望潮亭通信

無常なる世界を見るは楽しかり





海氷が減ったが

 2012年の冬は寒かった。気象庁の発表(3月1日)によると、 この年の冬の特徴は、1)北日本から西日本にかけて12月、1月、2月と3カ月連続低温で、冬の平均気温が低かった、2)日本海側では平成18年豪雪に次ぐ積雪、3)沖縄・奄美での冬の日照時間は1946年以降最も少なかった。



 気象庁は異常気象分析検討会の分析結果を2月27日に発表しており、そこではこの冬の特徴を、1)ユーラシア大陸の中緯度帯で低温となり、カザフスタン、 モンゴル、中国北部では顕著な低温となり、1月後半~2月前半は中央アジアからヨーロッパにかけて顕著な寒波に見舞われた、2)北日本、東日本及び西日本で低温となり、寒気のピーク時には大雪となり、北日本から西日本の日本海側では最深積雪が多くの地点で平年を上回った、とした。



 さらに大気の流れについて、1)大西洋からユーラシア大陸にかけて偏西風の蛇行が大きくなった、2)シベリア高気圧の勢力が非常に強くなり、日本付近では強い冬型の気圧配置になった、3)日本付近で偏西風が南に蛇行し、強い寒気が流入した……とし、そうなった要因として、偏西風の蛇行にはラニーニュ現象の影響を挙げるとともに、 北極海バレンツ海付近の少ない海氷が関連してシベリア高気圧が強まった可能性を指摘した。



 日本付近で偏西風が南に蛇行したから、強いシベリア高気圧がもたらす寒波が日本列島にも届いたという説明は以前の冬にも耳にしたことがあるが、北極海の海氷減少と寒波を関連させたのは目新しい。でも、北極海の海氷の減少は以前から指摘されていたことであり、この冬に始まったことではない。なぜ、この冬にだけシベリア高気圧に影響を与えたのか因果関係がはっきりしない。



 専門家の中には、1)北極海氷が大きく減少すると大気循環に変化が起き、その影響で、北極周辺から南に移動する寒気団が勢力を増し、範囲も南方向に拡大、2)海氷が融解して海水面積が広がると、より多くの水蒸気が大気中に放出され、水蒸気が広範囲に拡大した寒気により冷やされ、地上に大量の雪が降る、との説を主張する人もいる。

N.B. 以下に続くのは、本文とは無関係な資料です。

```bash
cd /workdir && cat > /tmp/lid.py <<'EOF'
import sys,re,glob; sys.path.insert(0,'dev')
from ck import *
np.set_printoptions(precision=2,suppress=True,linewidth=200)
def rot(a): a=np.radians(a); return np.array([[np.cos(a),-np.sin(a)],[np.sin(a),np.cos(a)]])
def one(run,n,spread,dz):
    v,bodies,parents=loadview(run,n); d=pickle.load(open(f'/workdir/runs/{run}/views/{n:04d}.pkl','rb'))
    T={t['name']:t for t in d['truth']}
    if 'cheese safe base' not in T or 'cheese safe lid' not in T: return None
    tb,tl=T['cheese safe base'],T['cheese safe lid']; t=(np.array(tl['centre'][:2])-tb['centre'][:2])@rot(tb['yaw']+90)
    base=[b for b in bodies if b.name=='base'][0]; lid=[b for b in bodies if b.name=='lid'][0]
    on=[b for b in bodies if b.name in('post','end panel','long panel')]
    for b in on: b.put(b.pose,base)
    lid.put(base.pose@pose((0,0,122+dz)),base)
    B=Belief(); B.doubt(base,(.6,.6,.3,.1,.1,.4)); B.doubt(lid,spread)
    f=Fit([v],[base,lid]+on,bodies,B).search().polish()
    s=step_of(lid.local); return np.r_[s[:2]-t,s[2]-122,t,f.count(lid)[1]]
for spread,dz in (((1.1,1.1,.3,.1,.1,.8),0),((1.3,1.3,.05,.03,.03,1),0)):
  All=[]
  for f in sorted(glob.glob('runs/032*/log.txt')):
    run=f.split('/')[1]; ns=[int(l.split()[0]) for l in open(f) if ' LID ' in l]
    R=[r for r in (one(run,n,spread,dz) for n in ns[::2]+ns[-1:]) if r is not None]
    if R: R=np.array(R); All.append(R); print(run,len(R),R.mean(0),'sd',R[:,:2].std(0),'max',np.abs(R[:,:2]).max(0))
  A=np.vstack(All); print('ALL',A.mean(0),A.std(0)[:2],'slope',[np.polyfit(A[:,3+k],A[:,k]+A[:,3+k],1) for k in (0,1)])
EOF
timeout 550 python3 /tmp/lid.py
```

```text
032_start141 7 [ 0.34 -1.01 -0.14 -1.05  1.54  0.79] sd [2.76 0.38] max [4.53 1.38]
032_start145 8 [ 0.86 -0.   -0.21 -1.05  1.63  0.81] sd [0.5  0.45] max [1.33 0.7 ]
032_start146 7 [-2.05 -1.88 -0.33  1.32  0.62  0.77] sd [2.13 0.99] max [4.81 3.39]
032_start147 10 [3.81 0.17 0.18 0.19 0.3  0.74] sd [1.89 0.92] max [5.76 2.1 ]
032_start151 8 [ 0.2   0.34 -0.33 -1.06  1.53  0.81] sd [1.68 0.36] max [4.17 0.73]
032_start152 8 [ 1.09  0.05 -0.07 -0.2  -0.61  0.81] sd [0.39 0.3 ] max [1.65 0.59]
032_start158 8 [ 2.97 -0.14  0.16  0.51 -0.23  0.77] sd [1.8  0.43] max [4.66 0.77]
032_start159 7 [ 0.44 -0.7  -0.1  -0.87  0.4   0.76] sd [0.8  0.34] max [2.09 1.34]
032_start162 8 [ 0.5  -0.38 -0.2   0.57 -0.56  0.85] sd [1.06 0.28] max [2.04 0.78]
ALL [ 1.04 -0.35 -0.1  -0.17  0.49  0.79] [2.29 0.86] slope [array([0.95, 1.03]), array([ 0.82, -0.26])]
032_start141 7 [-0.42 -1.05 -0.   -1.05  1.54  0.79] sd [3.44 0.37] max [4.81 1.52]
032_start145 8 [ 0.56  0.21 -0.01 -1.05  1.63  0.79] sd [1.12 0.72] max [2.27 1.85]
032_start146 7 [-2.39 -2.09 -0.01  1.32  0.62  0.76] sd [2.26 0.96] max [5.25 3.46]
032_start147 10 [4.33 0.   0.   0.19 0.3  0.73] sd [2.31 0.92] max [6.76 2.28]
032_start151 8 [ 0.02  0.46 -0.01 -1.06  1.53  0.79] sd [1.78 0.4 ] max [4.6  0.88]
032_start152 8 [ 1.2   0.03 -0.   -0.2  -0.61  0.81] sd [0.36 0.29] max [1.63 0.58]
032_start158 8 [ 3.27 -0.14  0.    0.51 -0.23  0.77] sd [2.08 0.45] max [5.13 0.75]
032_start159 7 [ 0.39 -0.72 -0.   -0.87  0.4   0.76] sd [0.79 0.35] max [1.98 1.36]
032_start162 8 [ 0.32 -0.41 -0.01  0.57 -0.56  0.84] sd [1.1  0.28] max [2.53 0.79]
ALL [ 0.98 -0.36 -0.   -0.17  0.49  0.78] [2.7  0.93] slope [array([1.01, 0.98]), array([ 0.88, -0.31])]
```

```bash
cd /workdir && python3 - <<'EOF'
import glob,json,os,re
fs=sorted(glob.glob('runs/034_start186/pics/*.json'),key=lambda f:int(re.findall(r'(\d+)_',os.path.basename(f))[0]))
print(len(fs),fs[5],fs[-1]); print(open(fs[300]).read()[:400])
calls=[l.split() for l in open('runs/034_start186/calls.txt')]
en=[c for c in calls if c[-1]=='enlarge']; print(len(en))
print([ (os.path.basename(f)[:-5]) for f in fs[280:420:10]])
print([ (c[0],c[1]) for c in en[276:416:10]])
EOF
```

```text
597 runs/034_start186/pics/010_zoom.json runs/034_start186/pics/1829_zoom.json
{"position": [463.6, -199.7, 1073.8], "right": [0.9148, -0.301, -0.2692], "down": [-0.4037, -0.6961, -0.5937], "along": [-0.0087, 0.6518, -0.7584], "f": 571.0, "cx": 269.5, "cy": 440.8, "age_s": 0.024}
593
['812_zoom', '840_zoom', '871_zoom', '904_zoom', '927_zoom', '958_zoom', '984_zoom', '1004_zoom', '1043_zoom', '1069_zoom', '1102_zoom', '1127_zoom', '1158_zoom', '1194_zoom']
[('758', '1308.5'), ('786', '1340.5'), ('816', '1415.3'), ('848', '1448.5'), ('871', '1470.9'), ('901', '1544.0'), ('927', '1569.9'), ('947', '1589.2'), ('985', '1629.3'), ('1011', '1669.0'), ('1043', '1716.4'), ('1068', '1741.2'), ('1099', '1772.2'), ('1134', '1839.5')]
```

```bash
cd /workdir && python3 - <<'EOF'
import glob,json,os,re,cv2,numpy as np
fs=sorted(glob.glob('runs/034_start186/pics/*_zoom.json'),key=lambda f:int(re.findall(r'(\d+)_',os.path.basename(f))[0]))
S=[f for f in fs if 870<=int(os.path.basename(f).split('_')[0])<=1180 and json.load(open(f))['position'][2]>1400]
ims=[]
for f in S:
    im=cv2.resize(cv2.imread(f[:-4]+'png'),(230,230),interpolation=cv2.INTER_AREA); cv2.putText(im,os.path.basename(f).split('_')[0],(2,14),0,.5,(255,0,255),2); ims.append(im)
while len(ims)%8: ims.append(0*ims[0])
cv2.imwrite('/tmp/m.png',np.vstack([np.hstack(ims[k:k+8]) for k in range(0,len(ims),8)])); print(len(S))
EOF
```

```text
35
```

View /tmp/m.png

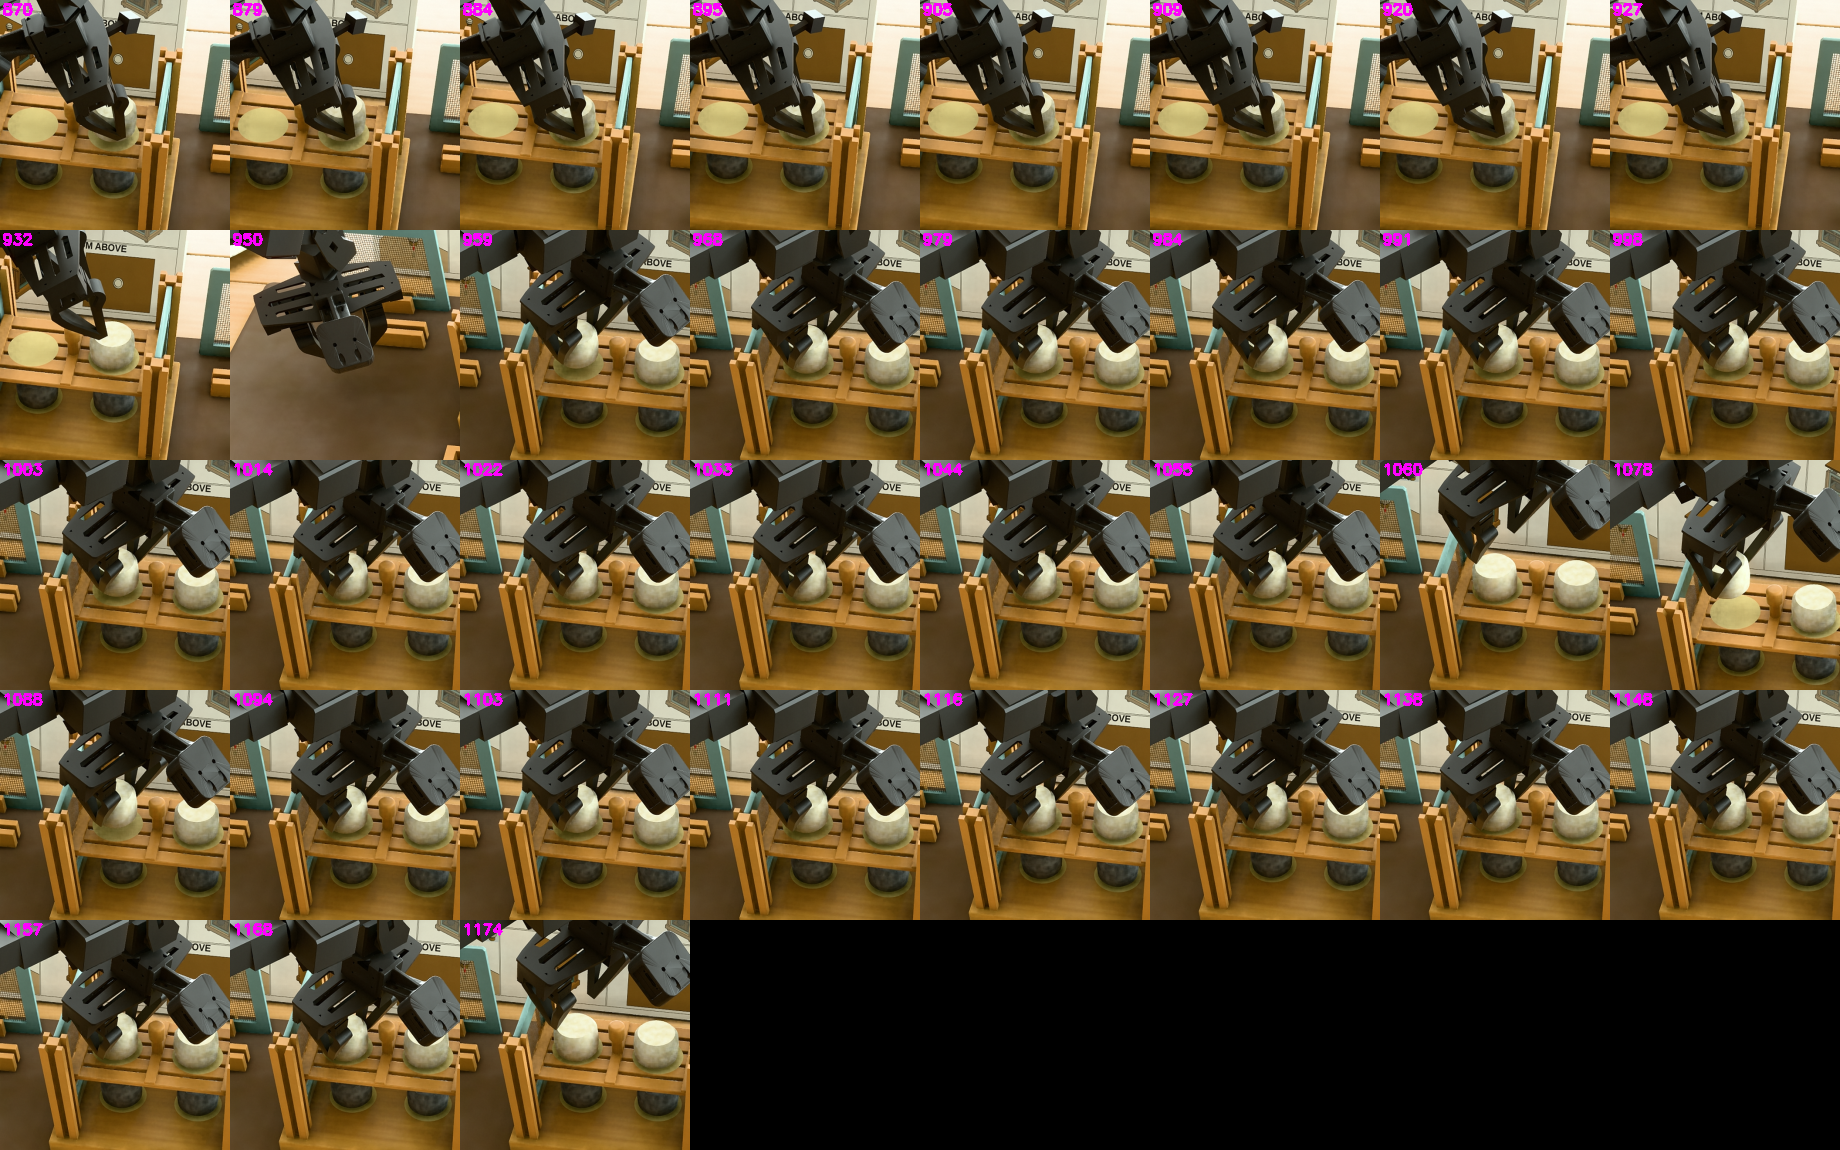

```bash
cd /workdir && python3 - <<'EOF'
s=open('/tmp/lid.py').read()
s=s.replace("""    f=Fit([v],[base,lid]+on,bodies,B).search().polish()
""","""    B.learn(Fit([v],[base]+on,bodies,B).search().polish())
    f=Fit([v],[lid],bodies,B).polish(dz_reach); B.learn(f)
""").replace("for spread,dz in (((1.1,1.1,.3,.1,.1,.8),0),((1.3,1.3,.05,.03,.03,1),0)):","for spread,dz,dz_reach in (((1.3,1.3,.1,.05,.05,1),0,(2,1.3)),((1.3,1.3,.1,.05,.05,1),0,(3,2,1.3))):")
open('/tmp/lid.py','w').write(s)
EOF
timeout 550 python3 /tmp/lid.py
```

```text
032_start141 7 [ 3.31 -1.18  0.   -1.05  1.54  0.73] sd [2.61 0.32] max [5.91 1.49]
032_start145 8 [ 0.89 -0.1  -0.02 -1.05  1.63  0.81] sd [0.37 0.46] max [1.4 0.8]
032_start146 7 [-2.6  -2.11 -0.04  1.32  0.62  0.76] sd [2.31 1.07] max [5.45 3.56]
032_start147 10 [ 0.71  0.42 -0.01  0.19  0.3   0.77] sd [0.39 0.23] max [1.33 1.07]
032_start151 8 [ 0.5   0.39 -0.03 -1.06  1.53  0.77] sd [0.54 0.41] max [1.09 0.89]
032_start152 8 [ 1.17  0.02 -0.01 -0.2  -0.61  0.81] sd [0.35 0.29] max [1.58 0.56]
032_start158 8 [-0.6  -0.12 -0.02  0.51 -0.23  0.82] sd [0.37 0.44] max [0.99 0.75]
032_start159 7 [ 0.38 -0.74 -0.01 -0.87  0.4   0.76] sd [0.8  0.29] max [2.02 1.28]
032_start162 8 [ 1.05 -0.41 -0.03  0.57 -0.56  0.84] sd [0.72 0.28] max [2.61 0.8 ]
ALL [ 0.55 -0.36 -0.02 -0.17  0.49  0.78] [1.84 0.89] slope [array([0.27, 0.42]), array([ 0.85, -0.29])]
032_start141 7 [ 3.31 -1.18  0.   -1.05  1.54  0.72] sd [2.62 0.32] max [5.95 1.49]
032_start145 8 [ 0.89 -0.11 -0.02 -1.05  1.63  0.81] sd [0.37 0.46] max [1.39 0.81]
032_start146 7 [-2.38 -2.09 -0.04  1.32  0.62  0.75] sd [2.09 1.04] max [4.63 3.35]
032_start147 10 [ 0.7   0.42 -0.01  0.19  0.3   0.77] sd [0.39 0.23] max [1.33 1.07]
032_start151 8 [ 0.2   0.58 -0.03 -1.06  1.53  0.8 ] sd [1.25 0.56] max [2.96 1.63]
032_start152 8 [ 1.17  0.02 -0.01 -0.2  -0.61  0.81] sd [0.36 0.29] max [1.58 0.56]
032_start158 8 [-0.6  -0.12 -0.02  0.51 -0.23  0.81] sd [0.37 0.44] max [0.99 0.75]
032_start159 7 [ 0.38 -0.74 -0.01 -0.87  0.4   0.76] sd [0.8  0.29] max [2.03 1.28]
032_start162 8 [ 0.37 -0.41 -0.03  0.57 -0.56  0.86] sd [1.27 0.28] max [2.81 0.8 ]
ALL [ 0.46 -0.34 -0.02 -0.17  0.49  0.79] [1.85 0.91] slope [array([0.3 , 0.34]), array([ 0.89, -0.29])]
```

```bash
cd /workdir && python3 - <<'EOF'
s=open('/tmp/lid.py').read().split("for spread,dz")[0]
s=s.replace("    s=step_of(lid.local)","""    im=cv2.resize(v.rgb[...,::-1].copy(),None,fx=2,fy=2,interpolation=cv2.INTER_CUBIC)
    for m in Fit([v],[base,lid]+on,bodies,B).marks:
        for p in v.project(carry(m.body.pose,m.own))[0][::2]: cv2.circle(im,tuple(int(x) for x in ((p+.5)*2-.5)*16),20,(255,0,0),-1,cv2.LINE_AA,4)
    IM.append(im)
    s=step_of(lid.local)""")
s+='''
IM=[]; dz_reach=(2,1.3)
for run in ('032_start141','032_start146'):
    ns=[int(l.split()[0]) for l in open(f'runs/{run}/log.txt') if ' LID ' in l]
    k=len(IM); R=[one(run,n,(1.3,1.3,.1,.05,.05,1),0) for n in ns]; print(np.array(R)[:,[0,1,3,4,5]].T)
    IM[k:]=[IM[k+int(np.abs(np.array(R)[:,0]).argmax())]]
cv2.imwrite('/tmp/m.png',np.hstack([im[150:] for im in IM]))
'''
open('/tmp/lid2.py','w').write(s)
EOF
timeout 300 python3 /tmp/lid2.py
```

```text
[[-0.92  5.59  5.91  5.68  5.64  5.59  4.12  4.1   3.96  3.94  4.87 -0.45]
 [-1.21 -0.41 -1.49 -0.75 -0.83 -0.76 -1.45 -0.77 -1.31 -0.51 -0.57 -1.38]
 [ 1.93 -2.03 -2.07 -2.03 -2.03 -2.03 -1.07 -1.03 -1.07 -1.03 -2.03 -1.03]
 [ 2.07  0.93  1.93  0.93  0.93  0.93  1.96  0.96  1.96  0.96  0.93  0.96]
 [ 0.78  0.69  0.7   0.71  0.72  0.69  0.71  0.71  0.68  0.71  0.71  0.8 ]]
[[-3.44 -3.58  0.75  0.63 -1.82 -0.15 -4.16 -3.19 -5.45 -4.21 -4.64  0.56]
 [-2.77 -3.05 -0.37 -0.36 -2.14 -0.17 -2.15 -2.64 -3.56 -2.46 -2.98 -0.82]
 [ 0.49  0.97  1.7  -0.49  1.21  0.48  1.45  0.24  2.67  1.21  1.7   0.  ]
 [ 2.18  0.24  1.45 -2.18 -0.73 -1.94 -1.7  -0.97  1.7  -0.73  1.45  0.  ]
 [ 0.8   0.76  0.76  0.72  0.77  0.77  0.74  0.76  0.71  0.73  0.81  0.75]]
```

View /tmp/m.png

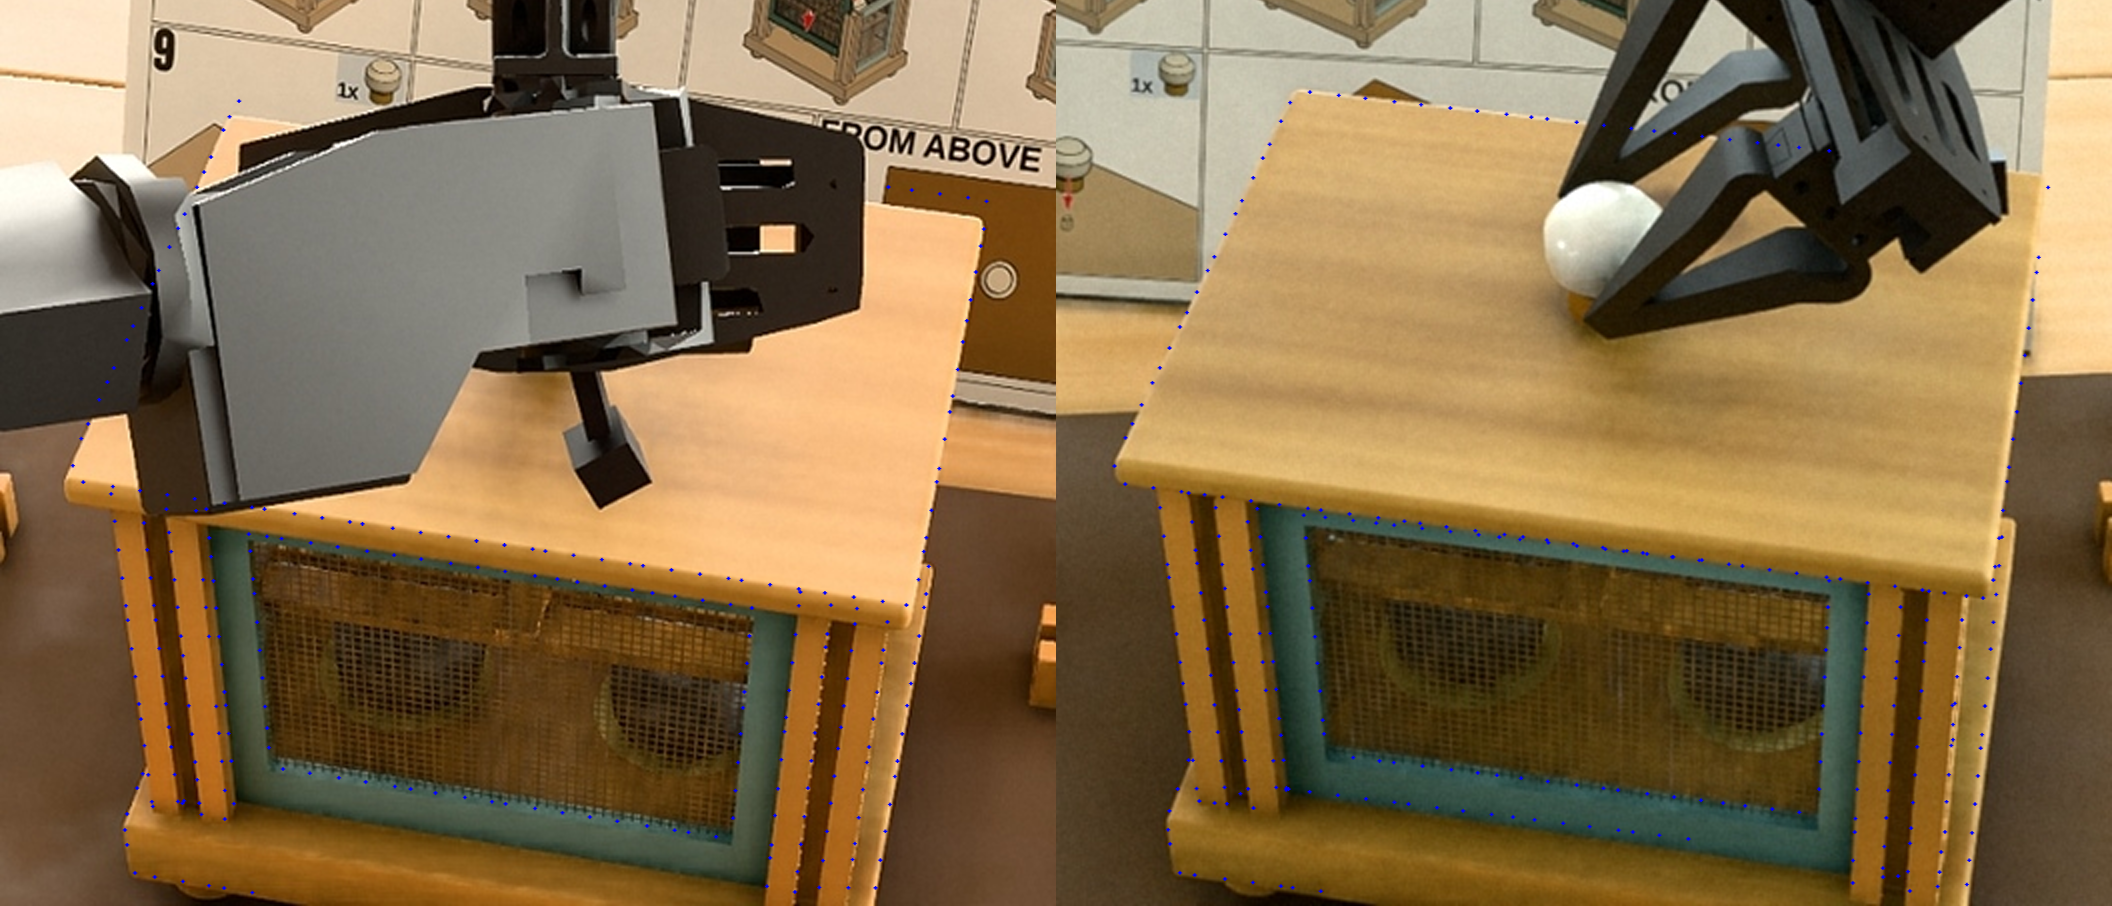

 ただ、これは仮説の段階でしかない。北極海の海氷が減ったことで大気中に含まれる水分が増え、その水分が雪をもたらしたという説は素人にも分かりやすいが、単純すぎないかな。海氷の減少量、大気中の水分増加量の変化を数値で出し、増えたという大気中の水分が、どこにどれだけ雪として降ったのか、客観的な説明は専門家にもまだ、できないだろう。



 地球規模で常に変化している気候現象のメカニズムを解明することは、膨大なデータの収集・分析が必要であり、複雑極まる。単純化してとらえることは、袋小路に陥った時などに、全体を見直すために有効なのだろうが、仮説に過ぎないものが一人歩きしているような利用のされ方を見ていると、きちんとした検証がスルーされかねない弊害の大きさの方が目立ってしまう。